We went to China Mobile and got me a Chinese sim card so I can call and text for free here.
Then we went to the Bank of China to open an account where SJTU can give me money every month — $1,000 a month for eating and living.That sounds great!I haven’t spent much money in these three days… wait… it’s only been 3 days and I have spent at least 300RMB (Yuan). Hmmm… it’s cheaper here, but only if you buy Chinese food and drink. Better watch it a little.I left with a Chinese bank account card. It’s very pretty. I must use it to withdraw cash from my account – not like a Visa I could use at the store.

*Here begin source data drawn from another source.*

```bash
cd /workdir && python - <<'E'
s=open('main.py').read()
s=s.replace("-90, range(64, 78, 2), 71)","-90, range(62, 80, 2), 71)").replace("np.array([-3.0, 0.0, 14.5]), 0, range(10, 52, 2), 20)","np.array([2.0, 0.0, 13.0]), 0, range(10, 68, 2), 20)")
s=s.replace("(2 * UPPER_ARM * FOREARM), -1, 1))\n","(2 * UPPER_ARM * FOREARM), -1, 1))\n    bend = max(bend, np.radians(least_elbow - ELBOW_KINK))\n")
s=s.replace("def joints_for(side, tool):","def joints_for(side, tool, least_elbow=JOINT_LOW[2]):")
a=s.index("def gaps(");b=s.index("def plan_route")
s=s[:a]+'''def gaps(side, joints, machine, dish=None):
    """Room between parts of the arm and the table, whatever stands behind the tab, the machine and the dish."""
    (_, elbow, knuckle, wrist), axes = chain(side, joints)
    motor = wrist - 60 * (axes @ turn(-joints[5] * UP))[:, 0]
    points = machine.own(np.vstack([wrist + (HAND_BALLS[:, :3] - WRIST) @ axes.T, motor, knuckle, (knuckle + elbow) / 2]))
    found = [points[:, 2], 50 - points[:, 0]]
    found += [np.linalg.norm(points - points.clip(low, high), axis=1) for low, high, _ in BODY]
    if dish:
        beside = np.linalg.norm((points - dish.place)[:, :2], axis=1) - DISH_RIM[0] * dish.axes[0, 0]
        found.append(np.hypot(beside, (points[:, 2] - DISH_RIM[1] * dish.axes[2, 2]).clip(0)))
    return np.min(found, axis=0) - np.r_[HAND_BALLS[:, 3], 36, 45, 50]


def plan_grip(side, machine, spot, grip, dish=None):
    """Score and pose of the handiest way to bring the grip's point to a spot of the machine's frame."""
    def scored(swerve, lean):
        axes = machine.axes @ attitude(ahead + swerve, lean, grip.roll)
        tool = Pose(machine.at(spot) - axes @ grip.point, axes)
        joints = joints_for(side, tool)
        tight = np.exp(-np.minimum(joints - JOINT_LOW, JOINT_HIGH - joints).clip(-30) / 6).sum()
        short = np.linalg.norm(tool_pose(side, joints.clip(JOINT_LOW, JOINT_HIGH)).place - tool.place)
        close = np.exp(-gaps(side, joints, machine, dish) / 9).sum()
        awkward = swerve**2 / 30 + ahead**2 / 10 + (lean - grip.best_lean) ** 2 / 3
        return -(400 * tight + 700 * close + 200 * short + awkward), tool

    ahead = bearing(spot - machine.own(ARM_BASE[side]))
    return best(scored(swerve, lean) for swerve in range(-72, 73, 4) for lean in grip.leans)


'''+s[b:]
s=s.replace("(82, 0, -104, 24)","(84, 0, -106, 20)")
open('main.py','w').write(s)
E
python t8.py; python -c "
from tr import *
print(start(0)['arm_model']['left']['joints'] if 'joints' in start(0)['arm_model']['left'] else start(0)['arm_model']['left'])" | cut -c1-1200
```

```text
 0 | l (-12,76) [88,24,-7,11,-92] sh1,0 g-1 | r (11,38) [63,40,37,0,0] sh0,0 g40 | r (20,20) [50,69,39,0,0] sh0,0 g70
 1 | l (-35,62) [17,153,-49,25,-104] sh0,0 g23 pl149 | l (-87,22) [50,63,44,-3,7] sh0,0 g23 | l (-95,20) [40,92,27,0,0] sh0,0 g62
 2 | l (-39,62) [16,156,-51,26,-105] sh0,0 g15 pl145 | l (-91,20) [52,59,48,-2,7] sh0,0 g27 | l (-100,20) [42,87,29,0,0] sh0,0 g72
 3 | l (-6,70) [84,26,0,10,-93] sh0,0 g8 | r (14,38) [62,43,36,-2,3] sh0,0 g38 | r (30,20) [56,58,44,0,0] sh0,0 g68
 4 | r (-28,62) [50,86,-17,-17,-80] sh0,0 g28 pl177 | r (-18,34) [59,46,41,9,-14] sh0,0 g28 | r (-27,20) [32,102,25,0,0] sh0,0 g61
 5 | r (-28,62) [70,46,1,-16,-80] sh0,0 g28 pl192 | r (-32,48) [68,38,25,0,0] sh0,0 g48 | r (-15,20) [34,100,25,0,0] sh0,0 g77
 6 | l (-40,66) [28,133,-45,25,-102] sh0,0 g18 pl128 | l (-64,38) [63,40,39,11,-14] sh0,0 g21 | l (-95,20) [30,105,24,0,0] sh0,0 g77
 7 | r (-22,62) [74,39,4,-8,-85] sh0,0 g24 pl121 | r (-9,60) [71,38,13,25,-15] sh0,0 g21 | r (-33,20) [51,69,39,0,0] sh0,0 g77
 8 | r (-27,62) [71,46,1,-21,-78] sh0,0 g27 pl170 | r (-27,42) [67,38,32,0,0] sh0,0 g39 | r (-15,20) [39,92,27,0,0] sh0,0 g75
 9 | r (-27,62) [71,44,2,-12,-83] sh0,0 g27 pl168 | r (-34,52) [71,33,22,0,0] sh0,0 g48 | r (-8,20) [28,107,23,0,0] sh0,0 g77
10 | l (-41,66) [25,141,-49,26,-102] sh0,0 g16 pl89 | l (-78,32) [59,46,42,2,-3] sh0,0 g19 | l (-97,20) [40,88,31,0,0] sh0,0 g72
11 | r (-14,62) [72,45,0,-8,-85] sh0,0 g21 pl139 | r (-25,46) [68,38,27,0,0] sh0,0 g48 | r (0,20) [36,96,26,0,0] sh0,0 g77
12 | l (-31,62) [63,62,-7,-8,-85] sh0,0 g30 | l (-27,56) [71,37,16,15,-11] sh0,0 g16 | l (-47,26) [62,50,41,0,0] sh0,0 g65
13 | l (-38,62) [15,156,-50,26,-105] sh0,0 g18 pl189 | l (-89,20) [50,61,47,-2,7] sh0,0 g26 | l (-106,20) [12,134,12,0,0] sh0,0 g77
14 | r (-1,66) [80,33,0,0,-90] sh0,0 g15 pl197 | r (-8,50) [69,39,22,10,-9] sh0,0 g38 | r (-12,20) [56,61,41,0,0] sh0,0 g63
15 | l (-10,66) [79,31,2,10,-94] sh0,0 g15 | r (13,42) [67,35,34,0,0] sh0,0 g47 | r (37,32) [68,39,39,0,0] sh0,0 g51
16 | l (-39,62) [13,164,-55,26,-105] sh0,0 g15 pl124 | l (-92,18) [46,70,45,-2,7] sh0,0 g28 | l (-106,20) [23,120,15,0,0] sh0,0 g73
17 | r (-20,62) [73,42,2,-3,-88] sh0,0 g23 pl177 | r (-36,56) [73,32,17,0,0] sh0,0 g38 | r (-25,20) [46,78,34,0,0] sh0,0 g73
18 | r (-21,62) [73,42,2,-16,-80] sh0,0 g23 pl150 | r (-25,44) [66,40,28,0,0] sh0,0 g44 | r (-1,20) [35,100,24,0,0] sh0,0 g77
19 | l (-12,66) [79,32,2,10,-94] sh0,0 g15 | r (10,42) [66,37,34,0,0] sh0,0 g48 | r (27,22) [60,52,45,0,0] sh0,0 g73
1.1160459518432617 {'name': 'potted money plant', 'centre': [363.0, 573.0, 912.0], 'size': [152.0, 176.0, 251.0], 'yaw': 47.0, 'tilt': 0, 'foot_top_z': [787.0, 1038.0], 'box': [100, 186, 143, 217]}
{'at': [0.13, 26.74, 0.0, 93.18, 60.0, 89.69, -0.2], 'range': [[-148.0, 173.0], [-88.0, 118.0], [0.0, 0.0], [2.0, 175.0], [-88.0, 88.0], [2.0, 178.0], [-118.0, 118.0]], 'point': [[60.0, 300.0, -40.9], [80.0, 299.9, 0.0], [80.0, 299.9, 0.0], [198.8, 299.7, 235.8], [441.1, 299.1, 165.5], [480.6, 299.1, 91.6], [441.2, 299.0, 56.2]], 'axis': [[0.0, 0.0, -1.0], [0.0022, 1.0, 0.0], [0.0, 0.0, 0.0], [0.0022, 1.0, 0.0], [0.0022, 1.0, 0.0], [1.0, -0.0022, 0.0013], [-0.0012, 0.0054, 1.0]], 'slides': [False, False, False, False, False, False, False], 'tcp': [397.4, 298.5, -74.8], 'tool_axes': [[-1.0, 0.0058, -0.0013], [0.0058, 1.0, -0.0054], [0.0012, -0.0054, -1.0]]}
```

At the bank and cell phone store they studied my passport, scanned it, studied it, took my picture. At the bank, Honza pulled out my work contract to have me sign.He assured me I did not need to read it. I read it anyway. It looked the same as Laura’s from 9 years ago. Her binder of materials from her China trip was so helpful!The bank copied the signed contract and my passport and made me sign every page, next to my signatures, too.Guess that’s contract stuff.Then Honza took me to the Foreign Languages building.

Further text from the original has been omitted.